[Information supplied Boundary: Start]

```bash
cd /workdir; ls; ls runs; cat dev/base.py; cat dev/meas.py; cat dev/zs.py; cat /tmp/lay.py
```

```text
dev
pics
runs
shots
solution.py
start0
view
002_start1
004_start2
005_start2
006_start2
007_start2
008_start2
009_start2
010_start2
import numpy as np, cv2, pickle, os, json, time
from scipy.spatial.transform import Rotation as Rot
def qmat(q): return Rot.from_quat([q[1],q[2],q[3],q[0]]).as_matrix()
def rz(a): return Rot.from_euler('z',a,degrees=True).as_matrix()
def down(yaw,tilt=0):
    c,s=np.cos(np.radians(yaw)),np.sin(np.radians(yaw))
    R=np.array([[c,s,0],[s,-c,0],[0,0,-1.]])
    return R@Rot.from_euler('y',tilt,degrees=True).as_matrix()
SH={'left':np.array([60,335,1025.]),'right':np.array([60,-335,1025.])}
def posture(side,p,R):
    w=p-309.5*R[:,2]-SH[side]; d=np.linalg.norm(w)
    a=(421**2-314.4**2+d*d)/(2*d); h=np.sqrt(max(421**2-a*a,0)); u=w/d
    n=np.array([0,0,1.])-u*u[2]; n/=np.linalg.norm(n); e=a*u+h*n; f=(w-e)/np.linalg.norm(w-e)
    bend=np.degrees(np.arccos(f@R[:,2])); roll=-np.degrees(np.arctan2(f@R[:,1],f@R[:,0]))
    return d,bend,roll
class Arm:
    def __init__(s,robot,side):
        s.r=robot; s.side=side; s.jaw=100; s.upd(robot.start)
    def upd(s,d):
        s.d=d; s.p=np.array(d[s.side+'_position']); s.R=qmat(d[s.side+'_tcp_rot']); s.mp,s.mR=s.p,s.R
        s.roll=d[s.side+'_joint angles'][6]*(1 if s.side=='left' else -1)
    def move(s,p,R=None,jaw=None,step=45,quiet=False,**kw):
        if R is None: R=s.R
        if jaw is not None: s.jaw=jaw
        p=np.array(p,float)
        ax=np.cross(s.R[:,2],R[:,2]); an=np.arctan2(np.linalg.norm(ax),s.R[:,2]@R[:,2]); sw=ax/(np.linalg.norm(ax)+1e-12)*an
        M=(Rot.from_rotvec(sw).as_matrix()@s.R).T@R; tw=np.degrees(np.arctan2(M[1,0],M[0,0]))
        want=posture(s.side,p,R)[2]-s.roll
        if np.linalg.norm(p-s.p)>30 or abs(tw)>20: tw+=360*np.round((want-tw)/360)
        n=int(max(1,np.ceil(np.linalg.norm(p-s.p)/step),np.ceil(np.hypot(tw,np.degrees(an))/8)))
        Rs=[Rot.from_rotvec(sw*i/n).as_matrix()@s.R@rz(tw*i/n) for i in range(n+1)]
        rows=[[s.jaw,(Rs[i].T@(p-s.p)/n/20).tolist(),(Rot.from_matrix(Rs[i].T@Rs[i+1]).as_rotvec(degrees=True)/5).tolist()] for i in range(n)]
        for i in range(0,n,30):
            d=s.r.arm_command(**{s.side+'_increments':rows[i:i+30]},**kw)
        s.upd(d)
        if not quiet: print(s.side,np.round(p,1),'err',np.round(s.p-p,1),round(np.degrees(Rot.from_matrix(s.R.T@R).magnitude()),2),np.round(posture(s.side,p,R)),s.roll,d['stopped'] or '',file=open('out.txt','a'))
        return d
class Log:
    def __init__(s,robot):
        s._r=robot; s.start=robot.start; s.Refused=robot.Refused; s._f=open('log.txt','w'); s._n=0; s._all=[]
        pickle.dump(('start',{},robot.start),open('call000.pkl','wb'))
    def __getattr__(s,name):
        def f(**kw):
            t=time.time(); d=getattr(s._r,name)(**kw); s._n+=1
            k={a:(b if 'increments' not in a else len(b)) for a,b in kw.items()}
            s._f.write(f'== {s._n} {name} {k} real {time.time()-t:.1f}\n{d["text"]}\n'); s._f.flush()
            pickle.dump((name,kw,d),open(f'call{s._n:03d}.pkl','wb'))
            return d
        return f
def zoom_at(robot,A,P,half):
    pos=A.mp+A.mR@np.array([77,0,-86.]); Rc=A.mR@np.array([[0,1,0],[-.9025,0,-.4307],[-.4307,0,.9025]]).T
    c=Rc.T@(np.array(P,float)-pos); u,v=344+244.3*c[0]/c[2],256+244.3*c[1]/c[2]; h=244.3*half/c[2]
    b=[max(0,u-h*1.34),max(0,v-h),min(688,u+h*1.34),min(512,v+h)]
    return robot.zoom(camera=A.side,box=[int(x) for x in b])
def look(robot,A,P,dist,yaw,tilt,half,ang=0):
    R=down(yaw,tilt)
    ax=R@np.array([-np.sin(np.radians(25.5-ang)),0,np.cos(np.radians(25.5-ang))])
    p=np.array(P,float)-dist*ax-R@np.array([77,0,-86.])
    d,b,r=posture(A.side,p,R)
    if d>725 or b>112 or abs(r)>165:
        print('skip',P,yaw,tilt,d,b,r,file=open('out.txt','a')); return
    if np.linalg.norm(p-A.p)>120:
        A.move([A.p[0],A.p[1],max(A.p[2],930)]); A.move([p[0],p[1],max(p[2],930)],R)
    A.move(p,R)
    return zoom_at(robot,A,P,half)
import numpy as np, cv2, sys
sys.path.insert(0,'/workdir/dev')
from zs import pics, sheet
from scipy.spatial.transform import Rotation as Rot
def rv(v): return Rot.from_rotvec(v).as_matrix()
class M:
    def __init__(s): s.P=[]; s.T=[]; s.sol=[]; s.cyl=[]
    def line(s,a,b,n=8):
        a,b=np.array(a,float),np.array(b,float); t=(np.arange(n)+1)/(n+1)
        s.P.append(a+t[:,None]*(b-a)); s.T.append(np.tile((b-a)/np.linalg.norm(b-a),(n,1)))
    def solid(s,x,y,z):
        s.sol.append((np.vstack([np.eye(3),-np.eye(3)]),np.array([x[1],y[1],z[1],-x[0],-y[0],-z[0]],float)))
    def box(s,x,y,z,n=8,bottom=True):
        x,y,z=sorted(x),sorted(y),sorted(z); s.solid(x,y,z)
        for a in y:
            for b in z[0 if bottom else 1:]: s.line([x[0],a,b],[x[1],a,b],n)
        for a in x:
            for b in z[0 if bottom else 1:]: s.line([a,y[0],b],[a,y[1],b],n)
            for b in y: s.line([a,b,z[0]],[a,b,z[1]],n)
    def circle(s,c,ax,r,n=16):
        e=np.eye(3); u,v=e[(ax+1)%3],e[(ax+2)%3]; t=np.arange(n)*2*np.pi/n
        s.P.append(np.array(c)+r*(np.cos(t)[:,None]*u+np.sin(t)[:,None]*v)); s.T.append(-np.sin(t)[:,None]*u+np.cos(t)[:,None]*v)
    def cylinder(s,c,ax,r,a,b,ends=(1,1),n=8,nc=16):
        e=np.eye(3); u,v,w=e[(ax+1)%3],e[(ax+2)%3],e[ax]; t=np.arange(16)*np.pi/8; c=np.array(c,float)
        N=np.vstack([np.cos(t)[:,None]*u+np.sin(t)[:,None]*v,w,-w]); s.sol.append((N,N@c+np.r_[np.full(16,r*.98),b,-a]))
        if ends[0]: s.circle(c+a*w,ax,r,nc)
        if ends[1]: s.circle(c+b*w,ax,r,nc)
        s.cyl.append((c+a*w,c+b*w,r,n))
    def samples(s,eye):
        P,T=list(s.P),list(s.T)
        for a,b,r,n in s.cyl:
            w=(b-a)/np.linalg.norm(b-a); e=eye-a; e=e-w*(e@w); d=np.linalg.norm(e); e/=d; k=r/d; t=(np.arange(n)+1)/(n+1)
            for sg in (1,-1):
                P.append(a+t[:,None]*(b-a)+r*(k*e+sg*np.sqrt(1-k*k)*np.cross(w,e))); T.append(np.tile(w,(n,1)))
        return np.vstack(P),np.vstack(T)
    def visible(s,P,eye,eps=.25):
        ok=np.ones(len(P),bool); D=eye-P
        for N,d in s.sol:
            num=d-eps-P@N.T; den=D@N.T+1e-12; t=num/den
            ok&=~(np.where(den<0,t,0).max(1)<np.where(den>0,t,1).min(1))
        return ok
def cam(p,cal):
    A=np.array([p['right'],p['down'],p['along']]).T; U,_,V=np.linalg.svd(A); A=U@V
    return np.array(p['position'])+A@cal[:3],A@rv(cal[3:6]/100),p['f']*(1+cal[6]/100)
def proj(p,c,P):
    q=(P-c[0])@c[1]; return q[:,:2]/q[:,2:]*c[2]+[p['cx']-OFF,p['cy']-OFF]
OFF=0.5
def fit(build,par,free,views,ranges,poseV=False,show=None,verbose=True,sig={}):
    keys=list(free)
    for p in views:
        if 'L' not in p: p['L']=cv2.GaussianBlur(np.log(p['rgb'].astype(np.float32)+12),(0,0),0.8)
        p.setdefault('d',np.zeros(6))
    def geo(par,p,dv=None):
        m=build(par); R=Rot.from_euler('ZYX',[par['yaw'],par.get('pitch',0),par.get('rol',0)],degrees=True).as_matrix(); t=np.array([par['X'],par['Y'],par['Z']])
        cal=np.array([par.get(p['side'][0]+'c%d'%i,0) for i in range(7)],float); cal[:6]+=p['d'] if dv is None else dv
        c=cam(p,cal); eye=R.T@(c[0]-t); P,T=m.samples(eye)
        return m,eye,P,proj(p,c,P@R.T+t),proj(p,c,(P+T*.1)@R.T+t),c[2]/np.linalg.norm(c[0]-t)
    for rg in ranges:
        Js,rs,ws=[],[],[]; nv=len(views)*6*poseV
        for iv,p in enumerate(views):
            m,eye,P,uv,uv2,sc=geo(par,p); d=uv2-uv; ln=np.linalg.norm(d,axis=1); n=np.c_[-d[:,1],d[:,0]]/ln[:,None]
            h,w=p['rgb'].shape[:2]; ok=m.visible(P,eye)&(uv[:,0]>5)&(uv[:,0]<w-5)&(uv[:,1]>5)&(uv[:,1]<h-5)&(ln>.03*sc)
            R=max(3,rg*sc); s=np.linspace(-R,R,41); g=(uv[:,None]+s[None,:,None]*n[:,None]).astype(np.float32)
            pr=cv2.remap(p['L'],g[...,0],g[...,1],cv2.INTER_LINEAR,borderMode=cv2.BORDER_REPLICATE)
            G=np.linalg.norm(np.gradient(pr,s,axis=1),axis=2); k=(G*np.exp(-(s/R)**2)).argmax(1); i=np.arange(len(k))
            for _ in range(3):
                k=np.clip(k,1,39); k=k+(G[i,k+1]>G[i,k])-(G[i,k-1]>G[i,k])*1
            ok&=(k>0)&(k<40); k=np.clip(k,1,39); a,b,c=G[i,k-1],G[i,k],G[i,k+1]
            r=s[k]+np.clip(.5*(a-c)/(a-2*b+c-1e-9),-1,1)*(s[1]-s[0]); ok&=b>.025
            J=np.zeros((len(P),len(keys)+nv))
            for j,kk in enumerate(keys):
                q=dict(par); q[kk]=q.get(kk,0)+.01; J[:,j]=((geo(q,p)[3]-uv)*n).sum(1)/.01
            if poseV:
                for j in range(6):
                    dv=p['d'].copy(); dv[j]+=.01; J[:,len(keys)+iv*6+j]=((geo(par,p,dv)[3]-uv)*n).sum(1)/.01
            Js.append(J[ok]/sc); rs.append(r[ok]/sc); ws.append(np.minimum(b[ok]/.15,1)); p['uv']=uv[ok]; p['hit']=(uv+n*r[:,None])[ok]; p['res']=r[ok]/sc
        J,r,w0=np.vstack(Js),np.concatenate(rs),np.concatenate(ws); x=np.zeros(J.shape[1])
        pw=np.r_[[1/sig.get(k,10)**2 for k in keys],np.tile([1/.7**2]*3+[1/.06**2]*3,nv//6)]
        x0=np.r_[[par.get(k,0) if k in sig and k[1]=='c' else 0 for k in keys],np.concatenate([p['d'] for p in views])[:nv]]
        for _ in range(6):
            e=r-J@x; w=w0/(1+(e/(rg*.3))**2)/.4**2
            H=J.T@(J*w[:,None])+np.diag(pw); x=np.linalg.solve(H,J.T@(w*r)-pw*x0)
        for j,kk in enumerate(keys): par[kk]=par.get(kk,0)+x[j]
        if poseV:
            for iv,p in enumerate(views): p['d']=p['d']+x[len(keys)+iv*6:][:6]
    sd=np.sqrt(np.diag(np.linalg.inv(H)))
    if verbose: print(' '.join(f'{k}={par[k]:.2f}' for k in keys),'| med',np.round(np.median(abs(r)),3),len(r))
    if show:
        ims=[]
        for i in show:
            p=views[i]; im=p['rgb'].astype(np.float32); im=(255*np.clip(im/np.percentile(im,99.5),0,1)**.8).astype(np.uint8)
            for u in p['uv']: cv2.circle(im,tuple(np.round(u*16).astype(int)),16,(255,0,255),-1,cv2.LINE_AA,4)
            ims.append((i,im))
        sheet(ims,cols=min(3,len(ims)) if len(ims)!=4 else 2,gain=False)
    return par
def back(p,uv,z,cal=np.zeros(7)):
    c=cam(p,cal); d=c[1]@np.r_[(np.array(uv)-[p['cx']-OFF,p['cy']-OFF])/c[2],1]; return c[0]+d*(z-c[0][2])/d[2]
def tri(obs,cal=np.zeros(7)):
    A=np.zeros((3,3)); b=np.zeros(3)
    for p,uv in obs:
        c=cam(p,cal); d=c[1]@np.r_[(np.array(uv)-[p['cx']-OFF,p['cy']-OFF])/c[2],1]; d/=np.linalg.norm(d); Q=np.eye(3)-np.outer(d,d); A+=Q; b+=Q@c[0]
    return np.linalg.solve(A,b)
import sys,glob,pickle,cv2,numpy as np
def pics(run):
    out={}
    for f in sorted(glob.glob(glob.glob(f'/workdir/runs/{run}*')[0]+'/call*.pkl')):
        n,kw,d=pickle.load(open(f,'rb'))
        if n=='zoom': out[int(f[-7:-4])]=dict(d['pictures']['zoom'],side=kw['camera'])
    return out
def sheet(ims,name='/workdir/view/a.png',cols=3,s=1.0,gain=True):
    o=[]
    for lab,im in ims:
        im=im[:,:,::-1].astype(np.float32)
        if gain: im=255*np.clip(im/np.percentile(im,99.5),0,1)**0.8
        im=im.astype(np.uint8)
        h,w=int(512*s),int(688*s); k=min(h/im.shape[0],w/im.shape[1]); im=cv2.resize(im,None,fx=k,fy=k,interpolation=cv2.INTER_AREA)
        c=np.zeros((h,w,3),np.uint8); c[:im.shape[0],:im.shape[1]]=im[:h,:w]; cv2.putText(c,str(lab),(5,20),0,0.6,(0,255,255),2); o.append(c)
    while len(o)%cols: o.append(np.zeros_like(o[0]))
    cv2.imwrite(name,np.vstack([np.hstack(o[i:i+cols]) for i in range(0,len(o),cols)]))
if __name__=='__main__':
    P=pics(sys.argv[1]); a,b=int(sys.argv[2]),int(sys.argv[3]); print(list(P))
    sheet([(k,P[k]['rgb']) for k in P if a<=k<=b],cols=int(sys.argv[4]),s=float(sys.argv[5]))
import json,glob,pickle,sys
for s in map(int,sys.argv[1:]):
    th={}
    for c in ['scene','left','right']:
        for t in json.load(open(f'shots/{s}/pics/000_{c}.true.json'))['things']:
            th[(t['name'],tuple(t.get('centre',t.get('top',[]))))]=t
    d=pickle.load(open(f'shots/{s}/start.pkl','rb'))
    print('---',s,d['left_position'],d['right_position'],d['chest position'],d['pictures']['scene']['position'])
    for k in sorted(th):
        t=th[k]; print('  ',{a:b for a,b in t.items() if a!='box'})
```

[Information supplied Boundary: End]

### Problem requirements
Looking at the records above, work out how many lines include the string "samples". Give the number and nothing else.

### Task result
2